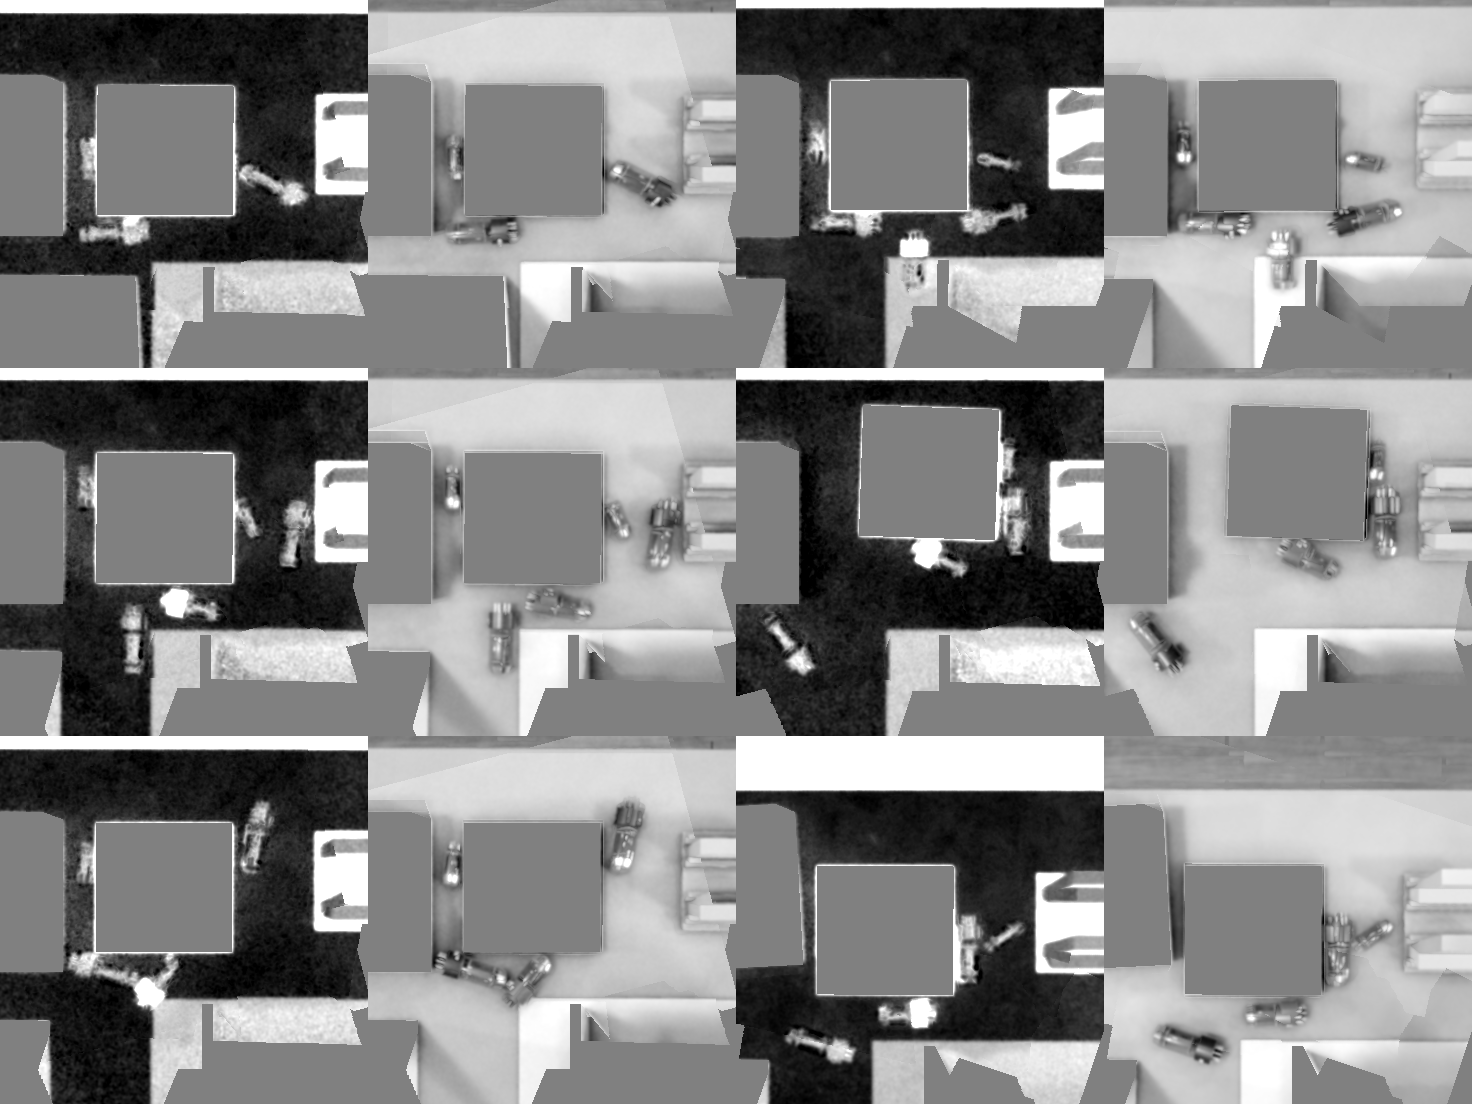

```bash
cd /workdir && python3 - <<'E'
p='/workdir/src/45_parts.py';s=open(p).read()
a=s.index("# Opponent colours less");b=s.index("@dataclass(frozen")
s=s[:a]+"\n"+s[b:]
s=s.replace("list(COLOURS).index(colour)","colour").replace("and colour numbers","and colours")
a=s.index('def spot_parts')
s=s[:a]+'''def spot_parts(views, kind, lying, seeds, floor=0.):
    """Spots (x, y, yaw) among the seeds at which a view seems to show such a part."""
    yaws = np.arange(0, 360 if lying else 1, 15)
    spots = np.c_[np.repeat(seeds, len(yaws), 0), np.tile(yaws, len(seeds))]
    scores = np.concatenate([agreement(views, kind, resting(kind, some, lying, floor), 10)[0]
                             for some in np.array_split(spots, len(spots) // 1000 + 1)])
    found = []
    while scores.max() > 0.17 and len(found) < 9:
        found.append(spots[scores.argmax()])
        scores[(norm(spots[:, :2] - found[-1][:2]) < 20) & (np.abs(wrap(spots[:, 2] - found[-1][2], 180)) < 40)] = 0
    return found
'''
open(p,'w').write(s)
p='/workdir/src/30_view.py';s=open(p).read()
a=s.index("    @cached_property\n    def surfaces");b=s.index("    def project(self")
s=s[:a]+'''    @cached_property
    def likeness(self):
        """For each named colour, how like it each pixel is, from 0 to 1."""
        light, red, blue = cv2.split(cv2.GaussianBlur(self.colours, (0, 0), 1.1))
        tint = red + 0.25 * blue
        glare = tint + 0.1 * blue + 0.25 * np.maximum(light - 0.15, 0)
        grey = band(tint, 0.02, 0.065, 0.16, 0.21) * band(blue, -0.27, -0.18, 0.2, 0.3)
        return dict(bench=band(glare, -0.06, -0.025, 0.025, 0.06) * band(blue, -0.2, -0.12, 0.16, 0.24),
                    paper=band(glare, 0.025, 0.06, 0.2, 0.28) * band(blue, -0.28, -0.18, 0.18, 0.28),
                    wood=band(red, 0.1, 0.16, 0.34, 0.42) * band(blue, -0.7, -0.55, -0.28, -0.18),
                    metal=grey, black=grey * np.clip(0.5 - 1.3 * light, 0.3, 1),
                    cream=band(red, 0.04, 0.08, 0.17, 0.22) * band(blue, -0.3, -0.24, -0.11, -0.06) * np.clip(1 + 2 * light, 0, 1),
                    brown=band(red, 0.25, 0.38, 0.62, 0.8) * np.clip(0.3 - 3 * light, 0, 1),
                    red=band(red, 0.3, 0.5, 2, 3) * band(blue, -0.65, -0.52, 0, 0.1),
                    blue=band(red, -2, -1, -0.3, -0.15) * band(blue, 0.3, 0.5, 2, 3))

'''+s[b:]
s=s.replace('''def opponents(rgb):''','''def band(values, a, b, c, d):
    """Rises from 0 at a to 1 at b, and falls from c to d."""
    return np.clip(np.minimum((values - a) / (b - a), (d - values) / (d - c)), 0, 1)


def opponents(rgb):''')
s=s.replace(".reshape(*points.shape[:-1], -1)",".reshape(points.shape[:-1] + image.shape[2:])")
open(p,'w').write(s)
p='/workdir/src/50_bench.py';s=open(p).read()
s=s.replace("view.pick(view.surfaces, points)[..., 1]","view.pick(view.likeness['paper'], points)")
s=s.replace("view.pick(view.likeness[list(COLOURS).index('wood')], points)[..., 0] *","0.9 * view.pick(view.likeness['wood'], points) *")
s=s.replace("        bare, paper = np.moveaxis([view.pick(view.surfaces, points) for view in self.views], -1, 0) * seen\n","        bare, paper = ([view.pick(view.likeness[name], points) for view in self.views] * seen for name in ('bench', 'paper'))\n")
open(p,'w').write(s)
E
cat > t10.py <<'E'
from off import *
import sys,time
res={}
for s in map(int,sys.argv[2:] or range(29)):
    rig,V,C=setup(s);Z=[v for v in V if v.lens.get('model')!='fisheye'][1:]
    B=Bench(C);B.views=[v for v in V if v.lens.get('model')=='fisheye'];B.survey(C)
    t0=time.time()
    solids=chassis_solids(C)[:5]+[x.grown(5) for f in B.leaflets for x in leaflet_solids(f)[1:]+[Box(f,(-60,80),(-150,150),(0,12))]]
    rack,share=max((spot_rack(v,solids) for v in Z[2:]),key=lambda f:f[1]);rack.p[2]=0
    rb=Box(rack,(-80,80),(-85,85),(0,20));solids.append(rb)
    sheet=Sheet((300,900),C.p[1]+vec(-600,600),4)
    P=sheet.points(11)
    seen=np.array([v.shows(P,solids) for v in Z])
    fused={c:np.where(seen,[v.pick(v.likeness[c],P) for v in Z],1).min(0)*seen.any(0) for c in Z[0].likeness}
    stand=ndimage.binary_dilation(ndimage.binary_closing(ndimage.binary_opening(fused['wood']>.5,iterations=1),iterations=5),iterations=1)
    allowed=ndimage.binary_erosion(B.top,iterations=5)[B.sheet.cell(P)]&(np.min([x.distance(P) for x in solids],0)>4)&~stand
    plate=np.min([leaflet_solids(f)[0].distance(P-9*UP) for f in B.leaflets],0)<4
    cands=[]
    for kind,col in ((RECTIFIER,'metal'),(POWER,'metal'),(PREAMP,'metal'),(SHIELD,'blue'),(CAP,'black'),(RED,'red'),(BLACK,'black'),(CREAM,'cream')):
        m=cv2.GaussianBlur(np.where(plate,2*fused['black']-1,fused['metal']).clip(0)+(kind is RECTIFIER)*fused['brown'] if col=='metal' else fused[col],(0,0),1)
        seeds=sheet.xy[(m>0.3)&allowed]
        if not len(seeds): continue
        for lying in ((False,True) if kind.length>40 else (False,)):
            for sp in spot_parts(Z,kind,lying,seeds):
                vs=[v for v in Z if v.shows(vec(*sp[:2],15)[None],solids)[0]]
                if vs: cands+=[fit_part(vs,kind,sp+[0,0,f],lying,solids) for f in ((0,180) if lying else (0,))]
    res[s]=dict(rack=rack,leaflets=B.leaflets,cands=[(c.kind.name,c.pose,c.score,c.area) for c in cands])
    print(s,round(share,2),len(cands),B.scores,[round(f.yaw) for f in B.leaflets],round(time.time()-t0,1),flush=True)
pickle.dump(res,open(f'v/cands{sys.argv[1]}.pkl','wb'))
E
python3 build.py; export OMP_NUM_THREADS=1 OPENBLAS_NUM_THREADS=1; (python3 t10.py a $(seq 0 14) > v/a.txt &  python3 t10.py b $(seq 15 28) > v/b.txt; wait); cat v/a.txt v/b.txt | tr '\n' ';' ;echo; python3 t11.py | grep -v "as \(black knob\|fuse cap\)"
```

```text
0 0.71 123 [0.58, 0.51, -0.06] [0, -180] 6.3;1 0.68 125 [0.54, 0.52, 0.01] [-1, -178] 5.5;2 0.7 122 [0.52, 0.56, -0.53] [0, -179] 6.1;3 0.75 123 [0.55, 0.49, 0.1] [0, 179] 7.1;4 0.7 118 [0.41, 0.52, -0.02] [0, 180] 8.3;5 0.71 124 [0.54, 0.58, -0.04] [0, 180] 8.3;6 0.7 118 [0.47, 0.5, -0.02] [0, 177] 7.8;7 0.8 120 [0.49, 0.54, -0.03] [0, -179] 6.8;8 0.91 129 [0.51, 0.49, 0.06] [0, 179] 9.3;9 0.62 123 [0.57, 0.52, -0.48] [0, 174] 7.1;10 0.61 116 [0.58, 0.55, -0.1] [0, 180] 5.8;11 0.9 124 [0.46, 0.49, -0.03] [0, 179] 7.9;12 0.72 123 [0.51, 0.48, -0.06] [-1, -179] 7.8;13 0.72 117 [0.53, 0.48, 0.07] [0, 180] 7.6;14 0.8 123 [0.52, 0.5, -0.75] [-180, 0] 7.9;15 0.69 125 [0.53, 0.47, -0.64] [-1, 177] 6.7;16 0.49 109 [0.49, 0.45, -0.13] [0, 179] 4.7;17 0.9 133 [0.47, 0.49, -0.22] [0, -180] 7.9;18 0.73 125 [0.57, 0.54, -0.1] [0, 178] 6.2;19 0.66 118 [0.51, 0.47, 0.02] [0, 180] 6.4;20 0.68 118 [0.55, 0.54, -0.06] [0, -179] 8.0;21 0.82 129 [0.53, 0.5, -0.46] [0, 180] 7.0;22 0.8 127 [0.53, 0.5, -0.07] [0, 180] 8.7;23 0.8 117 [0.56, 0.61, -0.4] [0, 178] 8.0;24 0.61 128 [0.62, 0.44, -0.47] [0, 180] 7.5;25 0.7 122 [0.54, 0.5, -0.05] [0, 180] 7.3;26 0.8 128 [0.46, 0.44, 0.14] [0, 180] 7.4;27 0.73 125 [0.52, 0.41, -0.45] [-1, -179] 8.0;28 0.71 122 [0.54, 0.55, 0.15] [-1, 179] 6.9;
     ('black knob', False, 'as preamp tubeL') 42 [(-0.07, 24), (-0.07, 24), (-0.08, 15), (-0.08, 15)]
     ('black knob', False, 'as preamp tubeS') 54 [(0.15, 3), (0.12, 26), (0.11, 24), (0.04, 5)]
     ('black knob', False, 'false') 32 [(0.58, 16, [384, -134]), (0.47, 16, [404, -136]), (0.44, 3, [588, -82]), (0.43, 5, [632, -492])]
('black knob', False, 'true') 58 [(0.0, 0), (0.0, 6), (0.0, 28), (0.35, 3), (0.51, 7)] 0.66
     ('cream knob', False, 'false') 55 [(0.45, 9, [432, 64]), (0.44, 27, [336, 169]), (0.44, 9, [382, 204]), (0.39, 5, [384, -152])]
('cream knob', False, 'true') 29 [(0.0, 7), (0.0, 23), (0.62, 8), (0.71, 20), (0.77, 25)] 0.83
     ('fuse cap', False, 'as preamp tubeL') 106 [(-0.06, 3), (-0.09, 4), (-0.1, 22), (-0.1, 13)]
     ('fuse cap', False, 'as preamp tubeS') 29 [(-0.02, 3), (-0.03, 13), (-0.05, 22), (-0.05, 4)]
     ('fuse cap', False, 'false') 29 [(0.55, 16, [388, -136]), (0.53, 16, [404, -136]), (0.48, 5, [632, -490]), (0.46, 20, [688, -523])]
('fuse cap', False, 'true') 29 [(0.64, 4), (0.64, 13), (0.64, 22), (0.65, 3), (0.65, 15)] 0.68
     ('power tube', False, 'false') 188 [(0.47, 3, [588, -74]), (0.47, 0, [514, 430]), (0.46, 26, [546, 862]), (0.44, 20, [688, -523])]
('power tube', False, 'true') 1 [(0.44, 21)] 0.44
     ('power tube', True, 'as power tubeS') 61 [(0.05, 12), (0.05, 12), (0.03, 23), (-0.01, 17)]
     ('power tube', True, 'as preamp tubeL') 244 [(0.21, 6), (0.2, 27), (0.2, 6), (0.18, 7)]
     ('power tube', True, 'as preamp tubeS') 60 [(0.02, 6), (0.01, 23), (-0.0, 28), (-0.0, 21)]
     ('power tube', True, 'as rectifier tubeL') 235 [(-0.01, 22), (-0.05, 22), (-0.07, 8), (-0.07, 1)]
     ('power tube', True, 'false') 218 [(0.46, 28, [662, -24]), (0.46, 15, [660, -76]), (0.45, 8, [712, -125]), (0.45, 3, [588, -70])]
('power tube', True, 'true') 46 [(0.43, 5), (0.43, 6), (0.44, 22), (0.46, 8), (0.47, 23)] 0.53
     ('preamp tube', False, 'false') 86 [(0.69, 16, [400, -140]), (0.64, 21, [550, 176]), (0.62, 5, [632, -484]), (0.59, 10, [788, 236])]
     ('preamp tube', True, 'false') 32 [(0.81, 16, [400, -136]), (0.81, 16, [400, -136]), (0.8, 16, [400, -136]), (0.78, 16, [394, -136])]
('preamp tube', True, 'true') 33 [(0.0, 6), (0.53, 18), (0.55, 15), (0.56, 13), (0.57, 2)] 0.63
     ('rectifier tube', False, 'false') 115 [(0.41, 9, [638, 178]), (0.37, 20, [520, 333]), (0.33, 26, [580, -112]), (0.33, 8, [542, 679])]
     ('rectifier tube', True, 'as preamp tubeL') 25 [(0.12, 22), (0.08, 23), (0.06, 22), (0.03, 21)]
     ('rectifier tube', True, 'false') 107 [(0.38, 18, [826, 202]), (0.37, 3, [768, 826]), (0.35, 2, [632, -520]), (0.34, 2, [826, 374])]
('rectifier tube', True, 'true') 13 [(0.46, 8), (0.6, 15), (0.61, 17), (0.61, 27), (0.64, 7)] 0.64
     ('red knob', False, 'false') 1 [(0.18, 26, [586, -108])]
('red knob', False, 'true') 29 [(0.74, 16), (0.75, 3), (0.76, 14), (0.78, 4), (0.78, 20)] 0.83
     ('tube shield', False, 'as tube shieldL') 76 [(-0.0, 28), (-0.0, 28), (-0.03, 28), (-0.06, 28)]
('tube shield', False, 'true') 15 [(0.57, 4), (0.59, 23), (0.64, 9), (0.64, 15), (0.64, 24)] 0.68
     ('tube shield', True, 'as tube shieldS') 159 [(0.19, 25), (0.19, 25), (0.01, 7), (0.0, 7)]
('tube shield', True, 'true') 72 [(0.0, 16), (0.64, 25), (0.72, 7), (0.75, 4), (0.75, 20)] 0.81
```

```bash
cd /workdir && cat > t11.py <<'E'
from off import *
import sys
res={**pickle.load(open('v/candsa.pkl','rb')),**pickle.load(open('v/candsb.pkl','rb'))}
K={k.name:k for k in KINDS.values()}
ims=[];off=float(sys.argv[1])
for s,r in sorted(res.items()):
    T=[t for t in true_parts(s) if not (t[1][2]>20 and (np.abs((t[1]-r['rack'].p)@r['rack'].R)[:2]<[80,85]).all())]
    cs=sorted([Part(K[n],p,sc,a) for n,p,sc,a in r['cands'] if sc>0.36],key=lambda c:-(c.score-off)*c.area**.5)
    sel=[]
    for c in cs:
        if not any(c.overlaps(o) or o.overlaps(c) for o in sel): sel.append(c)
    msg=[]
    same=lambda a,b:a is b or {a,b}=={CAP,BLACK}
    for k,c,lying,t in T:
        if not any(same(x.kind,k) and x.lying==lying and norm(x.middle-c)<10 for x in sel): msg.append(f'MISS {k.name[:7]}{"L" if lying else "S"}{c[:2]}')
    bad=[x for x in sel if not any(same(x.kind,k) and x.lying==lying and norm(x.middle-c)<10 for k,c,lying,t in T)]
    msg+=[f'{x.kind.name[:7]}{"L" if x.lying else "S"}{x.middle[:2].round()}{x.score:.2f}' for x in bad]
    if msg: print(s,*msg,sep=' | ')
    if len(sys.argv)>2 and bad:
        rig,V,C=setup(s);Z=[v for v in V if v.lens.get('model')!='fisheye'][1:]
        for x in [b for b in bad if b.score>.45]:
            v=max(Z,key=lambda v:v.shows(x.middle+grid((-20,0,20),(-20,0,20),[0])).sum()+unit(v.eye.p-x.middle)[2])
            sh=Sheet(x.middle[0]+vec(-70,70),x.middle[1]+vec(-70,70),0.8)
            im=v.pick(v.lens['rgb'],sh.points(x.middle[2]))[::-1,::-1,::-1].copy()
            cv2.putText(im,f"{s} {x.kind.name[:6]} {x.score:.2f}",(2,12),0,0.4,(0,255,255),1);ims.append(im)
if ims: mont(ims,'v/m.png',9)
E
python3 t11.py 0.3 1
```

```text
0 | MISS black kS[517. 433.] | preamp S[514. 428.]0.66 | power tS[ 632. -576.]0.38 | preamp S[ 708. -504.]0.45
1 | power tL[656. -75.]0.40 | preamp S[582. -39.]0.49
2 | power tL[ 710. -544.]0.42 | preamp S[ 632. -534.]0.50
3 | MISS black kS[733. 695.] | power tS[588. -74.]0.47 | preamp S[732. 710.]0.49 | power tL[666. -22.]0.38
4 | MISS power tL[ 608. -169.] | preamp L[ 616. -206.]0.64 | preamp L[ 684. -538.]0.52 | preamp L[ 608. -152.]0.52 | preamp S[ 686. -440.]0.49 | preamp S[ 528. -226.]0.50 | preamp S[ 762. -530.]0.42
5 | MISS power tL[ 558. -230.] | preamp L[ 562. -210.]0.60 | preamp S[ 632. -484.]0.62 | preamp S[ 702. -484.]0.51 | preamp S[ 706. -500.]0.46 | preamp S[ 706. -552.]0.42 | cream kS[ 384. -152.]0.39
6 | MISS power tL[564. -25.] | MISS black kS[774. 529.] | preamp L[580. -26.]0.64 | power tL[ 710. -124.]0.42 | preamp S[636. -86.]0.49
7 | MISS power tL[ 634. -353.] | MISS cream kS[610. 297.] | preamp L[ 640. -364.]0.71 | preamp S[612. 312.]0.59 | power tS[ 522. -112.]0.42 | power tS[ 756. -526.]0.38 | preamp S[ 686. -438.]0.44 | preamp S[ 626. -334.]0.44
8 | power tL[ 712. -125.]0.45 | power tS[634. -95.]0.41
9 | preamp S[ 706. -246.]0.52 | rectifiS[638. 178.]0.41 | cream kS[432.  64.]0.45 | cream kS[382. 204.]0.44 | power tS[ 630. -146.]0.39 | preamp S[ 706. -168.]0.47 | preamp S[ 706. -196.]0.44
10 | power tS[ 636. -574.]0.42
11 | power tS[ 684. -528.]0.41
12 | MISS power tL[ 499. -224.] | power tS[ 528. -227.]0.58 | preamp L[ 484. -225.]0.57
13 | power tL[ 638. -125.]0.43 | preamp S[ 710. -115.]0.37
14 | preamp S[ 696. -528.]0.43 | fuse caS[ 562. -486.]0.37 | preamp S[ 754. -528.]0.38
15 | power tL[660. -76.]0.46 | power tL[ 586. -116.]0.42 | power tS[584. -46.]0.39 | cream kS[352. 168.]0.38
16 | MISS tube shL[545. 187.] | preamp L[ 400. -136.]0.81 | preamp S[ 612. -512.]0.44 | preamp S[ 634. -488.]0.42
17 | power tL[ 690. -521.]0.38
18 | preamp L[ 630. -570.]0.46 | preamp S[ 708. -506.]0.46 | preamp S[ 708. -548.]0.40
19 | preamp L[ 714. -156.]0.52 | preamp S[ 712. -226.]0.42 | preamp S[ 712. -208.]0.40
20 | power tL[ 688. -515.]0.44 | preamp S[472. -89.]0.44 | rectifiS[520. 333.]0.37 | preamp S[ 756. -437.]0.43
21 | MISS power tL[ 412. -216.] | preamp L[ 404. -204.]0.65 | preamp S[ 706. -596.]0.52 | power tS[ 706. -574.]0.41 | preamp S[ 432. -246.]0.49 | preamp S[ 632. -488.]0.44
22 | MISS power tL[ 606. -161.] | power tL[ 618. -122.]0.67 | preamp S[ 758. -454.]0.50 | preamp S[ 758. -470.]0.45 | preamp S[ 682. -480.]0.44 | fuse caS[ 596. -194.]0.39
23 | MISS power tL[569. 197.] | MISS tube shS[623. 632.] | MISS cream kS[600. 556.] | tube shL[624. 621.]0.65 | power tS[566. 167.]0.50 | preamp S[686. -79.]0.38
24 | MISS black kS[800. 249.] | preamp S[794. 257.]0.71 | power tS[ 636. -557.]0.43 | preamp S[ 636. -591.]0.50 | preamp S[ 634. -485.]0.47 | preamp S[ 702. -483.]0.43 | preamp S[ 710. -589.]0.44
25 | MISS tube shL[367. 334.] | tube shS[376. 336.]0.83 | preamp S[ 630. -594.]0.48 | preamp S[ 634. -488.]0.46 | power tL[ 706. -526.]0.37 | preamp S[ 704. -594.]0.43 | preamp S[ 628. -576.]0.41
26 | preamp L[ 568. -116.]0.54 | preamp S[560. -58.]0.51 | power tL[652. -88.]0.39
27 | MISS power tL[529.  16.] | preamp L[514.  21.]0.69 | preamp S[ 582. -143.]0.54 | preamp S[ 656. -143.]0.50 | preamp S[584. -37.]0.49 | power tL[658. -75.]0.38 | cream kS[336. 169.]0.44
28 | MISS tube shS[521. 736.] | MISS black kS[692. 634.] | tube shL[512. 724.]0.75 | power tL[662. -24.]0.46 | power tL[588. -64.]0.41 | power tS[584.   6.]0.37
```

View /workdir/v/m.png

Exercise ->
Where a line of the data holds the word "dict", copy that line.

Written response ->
        return dict(bench=band(glare, -0.06, -0.025, 0.025, 0.06) * band(blue, -0.2, -0.12, 0.16, 0.24),
    res[s]=dict(rack=rack,leaflets=B.leaflets,cands=[(c.kind.name,c.pose,c.score,c.area) for c in cands])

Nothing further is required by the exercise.